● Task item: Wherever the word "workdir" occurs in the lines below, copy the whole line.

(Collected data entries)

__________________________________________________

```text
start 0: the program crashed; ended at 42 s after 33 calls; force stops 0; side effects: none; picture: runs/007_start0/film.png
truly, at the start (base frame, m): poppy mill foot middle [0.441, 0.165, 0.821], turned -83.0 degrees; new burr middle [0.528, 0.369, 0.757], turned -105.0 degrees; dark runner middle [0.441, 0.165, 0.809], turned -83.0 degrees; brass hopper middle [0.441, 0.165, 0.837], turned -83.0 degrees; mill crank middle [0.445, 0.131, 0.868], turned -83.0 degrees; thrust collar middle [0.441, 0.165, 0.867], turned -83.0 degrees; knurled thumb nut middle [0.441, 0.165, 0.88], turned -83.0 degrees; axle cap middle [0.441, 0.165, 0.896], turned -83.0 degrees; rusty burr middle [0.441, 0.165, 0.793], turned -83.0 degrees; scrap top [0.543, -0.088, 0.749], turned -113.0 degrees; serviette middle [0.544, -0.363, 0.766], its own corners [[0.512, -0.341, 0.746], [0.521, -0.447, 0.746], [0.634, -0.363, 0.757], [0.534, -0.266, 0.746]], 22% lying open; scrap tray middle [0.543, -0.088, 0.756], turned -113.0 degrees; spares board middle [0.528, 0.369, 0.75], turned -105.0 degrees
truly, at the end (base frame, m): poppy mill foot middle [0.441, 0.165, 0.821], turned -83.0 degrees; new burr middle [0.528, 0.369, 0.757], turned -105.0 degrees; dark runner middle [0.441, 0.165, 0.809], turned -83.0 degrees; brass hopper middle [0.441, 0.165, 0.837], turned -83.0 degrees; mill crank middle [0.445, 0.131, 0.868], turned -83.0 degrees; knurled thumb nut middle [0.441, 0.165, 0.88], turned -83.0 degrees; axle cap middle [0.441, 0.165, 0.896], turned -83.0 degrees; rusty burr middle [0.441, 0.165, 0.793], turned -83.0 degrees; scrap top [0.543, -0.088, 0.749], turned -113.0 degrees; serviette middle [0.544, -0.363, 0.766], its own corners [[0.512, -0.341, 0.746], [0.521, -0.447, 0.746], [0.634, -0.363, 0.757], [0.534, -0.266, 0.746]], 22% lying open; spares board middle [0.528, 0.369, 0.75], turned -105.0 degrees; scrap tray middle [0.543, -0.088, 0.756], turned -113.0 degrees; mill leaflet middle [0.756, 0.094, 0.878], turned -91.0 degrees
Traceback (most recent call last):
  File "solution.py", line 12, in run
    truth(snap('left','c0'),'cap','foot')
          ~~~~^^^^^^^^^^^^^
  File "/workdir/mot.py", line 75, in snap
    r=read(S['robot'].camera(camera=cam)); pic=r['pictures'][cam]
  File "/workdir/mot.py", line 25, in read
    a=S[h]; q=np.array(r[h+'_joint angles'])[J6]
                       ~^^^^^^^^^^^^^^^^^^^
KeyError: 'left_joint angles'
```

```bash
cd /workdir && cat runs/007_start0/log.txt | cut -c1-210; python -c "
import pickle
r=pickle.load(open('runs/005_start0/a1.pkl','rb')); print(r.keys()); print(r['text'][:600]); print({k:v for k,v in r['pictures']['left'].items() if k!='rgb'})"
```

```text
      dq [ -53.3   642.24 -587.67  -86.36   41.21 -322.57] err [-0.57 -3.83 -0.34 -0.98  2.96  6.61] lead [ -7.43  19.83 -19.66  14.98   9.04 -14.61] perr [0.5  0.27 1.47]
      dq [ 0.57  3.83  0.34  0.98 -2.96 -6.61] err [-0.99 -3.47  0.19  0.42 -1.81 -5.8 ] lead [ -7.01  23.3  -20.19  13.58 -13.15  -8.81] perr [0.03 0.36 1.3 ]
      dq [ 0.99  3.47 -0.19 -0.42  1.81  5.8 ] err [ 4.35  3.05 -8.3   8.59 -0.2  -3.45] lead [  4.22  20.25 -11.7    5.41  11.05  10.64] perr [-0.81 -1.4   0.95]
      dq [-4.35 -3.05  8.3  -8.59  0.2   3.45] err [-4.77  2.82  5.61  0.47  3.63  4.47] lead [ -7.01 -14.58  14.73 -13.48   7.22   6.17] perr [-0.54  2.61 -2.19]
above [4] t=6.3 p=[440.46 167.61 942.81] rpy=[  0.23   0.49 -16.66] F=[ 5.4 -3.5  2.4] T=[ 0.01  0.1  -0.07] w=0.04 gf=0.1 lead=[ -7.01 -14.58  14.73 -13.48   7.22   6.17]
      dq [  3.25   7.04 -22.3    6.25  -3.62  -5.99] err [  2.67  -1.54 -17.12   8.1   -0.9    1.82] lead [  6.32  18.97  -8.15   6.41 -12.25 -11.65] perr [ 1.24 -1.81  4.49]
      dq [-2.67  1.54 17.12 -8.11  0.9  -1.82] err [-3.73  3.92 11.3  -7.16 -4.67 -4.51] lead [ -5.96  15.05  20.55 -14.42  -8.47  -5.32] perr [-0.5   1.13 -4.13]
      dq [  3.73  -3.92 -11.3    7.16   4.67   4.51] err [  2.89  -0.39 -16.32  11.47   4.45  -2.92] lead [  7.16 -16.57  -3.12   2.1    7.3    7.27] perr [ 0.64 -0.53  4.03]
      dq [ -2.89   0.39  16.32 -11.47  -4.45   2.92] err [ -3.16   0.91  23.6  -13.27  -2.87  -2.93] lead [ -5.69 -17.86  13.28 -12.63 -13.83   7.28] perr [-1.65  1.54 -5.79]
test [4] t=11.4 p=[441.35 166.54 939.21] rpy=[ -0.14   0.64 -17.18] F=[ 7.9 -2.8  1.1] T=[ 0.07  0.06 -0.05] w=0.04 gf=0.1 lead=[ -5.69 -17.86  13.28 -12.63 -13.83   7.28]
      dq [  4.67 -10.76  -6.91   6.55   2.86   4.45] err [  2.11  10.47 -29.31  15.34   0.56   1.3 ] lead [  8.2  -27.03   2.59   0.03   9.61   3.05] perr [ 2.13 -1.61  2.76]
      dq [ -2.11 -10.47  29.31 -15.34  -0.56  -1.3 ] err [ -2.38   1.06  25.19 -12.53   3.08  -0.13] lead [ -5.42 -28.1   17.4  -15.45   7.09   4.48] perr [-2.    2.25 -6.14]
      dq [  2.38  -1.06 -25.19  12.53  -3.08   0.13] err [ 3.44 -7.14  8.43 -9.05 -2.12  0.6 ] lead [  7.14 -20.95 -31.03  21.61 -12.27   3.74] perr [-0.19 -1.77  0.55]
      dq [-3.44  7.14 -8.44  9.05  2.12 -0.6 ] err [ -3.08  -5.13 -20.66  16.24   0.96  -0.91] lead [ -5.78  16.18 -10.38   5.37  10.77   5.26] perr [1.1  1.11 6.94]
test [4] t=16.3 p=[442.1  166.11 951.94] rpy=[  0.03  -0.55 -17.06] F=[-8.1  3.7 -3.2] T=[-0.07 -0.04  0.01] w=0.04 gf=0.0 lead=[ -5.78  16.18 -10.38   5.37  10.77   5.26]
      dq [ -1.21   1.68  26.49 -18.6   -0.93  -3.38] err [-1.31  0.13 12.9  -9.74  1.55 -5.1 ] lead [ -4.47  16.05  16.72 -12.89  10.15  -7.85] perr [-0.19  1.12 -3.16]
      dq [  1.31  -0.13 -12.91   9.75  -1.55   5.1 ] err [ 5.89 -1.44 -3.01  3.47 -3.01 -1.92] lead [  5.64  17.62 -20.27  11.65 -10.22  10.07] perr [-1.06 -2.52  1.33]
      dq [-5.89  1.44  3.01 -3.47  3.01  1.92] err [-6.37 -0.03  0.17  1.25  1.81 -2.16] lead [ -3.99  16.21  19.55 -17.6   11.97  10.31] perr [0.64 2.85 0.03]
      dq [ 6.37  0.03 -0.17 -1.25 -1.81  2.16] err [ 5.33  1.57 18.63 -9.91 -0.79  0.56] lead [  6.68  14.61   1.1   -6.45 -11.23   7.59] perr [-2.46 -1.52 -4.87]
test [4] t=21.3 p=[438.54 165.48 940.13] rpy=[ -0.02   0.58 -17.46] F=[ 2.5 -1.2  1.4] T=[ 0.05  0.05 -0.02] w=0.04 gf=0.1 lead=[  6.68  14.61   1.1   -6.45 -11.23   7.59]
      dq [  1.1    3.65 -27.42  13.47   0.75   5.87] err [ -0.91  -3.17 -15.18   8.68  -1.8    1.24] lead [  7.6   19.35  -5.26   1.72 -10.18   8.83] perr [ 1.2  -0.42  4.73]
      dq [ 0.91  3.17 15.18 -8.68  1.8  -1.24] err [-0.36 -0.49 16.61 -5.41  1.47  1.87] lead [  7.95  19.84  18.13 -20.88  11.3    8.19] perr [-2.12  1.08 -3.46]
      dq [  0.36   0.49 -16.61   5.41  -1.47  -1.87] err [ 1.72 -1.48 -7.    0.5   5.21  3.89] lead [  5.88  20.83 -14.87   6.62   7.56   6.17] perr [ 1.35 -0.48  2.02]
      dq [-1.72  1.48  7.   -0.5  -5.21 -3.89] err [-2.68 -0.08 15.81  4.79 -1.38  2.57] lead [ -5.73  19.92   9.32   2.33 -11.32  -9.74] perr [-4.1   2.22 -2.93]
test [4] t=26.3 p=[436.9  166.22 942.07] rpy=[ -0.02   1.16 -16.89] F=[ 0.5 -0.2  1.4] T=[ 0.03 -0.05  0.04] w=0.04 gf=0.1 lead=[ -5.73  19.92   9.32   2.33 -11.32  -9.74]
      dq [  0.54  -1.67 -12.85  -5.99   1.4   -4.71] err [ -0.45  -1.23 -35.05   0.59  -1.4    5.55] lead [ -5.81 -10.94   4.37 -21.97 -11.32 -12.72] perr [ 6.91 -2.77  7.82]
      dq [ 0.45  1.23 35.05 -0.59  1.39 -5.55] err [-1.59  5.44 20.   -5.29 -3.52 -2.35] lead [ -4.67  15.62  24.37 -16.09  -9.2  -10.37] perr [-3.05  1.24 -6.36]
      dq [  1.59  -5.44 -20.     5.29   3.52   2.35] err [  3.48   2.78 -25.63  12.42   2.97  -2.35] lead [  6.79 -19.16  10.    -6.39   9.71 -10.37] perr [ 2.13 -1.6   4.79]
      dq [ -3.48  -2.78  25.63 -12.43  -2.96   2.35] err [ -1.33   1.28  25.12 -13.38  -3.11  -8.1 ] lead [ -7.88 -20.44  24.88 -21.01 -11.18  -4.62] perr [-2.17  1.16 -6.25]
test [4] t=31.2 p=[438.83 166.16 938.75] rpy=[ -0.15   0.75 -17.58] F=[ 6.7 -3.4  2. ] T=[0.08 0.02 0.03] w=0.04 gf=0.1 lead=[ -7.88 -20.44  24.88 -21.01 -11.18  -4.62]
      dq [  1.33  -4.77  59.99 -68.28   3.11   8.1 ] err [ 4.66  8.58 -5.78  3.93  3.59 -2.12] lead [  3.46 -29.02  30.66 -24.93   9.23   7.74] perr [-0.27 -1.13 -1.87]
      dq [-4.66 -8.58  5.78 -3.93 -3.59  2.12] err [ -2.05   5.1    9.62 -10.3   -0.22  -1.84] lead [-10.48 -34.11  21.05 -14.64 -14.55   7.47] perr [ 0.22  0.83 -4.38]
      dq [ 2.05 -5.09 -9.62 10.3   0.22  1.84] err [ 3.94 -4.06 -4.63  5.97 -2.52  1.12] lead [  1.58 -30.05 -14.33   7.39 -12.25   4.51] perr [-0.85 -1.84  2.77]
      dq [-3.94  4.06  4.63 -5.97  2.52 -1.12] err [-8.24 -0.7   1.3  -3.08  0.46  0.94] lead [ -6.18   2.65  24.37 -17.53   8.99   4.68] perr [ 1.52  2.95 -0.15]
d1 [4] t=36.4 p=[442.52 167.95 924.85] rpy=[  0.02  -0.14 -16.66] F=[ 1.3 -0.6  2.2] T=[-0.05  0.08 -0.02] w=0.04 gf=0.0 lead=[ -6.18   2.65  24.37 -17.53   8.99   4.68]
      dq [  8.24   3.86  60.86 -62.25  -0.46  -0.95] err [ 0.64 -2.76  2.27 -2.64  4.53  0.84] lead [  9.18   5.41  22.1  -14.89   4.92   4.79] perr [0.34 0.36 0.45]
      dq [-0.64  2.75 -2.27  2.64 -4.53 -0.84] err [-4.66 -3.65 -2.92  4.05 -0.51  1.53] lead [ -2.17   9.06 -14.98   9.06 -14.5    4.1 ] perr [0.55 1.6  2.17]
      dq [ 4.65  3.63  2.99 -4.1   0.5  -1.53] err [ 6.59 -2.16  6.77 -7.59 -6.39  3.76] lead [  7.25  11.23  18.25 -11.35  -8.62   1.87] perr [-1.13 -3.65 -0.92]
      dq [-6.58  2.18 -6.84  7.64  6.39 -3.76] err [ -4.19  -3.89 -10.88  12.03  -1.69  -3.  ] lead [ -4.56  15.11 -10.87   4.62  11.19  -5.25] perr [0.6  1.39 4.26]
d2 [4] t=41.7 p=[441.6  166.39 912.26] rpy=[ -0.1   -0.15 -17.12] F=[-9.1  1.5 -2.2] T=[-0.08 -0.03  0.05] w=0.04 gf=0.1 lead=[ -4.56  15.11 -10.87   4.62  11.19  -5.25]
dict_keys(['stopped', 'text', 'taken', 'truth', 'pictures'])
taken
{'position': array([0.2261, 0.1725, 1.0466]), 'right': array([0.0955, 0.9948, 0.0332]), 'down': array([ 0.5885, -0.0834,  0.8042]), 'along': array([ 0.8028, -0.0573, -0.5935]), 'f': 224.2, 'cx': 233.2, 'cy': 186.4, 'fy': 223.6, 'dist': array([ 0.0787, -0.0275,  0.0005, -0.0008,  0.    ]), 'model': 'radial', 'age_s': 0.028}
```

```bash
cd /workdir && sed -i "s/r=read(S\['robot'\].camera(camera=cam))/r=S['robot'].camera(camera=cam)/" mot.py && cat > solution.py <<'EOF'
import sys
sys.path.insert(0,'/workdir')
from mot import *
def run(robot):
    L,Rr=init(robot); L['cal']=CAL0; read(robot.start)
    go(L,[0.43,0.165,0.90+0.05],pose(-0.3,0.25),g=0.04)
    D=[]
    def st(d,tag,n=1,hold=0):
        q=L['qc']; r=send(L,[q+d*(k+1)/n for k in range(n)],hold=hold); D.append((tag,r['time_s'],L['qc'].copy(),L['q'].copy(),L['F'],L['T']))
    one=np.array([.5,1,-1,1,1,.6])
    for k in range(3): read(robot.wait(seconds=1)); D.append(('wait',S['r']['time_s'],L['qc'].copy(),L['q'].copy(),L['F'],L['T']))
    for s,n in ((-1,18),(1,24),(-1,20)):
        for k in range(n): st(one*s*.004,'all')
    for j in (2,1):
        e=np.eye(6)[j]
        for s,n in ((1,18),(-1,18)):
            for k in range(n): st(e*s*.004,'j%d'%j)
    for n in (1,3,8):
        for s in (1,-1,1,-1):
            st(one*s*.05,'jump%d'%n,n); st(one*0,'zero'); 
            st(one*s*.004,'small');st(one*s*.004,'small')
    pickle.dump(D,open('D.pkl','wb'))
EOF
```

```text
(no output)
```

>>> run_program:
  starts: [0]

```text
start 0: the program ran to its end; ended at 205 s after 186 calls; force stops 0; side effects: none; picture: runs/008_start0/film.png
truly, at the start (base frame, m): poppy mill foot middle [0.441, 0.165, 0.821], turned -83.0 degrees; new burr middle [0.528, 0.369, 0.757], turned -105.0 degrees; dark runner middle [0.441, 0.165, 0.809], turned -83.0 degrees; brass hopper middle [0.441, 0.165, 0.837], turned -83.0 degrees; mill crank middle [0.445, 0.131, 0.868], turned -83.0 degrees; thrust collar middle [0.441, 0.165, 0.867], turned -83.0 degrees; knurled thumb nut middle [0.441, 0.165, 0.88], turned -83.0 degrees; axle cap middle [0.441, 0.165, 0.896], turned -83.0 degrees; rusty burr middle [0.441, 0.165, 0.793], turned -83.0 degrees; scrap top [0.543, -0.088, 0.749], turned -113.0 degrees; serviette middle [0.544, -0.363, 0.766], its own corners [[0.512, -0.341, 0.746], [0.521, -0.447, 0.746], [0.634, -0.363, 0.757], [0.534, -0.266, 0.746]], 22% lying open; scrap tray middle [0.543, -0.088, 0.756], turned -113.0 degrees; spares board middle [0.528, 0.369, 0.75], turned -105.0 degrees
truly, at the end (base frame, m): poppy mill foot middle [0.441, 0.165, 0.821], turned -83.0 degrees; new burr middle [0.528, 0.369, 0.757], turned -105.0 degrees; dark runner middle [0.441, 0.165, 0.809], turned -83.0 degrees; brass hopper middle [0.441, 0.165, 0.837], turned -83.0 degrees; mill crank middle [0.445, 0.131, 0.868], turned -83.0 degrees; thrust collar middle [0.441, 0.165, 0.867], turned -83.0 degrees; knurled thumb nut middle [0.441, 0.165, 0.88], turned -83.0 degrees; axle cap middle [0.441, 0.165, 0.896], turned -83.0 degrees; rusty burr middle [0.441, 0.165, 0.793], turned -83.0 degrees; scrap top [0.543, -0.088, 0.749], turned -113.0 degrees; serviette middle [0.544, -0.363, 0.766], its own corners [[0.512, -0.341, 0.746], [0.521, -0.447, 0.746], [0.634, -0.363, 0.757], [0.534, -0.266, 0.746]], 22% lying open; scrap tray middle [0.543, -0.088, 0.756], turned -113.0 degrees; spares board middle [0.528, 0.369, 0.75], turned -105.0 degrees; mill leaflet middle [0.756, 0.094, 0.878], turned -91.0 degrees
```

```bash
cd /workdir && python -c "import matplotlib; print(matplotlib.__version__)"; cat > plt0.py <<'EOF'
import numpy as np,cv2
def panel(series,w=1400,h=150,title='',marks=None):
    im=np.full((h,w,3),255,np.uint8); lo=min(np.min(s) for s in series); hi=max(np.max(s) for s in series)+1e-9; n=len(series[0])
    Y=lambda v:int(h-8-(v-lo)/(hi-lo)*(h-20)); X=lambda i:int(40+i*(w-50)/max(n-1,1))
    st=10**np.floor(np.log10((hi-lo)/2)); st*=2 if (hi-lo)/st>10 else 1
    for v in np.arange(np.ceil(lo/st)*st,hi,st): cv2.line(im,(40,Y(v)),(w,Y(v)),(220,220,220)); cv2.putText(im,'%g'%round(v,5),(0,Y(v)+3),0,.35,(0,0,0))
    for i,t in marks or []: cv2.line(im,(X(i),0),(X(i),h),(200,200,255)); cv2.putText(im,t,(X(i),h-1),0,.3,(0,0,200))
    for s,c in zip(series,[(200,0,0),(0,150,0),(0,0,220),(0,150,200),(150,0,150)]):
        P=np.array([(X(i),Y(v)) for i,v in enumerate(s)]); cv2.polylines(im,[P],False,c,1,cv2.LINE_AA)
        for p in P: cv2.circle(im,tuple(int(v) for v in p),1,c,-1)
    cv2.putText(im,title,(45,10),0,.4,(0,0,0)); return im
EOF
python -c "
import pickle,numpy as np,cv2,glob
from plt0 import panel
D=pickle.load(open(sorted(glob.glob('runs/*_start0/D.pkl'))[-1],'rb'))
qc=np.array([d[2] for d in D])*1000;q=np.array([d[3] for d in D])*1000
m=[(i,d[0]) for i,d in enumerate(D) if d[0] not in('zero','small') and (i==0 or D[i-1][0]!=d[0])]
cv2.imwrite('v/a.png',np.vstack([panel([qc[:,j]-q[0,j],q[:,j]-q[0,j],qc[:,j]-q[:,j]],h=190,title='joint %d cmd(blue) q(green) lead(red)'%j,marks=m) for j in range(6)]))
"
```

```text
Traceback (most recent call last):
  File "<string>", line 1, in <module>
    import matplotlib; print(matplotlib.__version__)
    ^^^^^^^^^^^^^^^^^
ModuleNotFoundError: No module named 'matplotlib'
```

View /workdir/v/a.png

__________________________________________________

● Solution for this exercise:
  File "/workdir/mot.py", line 75, in snap
  File "/workdir/mot.py", line 25, in read
cd /workdir && cat runs/007_start0/log.txt | cut -c1-210; python -c "
cd /workdir && sed -i "s/r=read(S\['robot'\].camera(camera=cam))/r=S['robot'].camera(camera=cam)/" mot.py && cat > solution.py <<'EOF'
sys.path.insert(0,'/workdir')
cd /workdir && python -c "import matplotlib; print(matplotlib.__version__)"; cat > plt0.py <<'EOF'
View /workdir/v/a.png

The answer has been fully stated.